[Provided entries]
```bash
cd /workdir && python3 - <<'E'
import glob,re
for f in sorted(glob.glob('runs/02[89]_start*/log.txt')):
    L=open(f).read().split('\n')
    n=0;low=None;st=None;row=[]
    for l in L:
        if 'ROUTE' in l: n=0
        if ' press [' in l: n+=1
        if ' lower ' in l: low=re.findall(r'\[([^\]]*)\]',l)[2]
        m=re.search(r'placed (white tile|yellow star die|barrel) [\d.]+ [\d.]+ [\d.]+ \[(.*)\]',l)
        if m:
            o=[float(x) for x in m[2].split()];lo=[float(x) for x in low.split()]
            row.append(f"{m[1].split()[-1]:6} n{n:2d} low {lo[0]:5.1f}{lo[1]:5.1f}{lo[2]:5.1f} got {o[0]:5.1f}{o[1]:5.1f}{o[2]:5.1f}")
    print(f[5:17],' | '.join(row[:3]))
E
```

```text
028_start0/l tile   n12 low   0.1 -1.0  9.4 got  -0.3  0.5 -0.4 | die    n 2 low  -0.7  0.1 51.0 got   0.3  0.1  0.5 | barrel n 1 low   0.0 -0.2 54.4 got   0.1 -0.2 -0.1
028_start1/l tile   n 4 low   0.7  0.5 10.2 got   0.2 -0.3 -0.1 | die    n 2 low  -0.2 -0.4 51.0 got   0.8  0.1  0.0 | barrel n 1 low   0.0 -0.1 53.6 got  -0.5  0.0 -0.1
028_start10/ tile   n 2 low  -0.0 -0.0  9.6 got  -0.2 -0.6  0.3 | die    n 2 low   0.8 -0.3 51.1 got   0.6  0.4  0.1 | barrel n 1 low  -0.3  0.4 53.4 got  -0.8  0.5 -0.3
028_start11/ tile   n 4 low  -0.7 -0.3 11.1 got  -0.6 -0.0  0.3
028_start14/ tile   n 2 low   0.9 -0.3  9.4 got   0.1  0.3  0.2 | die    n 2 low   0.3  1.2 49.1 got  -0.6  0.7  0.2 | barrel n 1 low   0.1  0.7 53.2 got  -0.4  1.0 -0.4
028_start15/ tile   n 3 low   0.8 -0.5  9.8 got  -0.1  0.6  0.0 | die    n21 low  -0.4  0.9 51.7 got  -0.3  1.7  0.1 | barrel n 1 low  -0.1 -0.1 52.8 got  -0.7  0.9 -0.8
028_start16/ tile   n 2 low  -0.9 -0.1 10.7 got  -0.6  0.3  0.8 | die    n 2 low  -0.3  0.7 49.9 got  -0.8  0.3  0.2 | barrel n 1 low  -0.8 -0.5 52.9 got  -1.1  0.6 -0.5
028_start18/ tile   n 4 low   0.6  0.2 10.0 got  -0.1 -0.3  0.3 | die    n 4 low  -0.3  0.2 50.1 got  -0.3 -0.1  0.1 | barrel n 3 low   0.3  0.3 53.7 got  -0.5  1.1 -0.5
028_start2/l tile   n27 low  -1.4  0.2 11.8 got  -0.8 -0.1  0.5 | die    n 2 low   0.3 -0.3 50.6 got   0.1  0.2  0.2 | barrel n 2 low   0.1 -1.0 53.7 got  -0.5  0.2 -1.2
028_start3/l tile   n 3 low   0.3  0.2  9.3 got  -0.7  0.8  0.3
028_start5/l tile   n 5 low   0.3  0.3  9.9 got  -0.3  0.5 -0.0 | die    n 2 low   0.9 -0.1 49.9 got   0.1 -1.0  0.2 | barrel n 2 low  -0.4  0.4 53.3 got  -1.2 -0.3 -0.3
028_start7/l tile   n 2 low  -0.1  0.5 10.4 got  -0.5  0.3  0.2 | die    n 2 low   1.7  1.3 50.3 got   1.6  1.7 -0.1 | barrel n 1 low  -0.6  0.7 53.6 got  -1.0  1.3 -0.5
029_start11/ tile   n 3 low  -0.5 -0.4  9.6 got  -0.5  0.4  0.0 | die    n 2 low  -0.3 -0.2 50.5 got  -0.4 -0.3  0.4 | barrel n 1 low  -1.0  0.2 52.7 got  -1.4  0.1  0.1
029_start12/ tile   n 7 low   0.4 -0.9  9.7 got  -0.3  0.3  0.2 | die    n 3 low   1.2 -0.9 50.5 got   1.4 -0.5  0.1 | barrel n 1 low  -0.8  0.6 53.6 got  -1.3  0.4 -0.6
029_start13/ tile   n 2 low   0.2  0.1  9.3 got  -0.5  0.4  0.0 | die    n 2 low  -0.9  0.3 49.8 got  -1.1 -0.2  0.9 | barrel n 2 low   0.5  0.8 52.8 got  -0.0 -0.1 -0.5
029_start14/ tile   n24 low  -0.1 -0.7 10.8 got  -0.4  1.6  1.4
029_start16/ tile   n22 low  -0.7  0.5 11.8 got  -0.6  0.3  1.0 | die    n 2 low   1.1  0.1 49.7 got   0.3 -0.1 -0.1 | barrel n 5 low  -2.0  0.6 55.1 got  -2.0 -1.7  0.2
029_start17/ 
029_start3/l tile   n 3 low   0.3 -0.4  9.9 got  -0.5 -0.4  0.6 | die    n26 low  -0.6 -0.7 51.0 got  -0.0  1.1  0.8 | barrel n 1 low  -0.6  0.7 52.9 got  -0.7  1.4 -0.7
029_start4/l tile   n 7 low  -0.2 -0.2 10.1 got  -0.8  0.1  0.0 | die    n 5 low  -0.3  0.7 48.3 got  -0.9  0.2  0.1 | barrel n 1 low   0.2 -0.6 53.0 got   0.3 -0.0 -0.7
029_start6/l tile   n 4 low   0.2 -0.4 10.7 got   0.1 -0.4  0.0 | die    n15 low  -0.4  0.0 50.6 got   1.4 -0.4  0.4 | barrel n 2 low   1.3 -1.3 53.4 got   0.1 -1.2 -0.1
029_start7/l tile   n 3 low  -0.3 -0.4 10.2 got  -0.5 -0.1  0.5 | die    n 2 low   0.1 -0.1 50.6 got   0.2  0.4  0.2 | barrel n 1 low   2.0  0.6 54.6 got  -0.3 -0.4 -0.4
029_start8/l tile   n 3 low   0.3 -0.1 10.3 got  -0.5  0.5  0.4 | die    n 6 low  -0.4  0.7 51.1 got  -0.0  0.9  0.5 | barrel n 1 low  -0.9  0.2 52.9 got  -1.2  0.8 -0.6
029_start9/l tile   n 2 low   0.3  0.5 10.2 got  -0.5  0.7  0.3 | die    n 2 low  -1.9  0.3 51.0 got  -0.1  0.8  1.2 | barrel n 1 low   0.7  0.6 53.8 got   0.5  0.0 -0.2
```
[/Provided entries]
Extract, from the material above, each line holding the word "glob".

import glob,re
for f in sorted(glob.glob('runs/02[89]_start*/log.txt')):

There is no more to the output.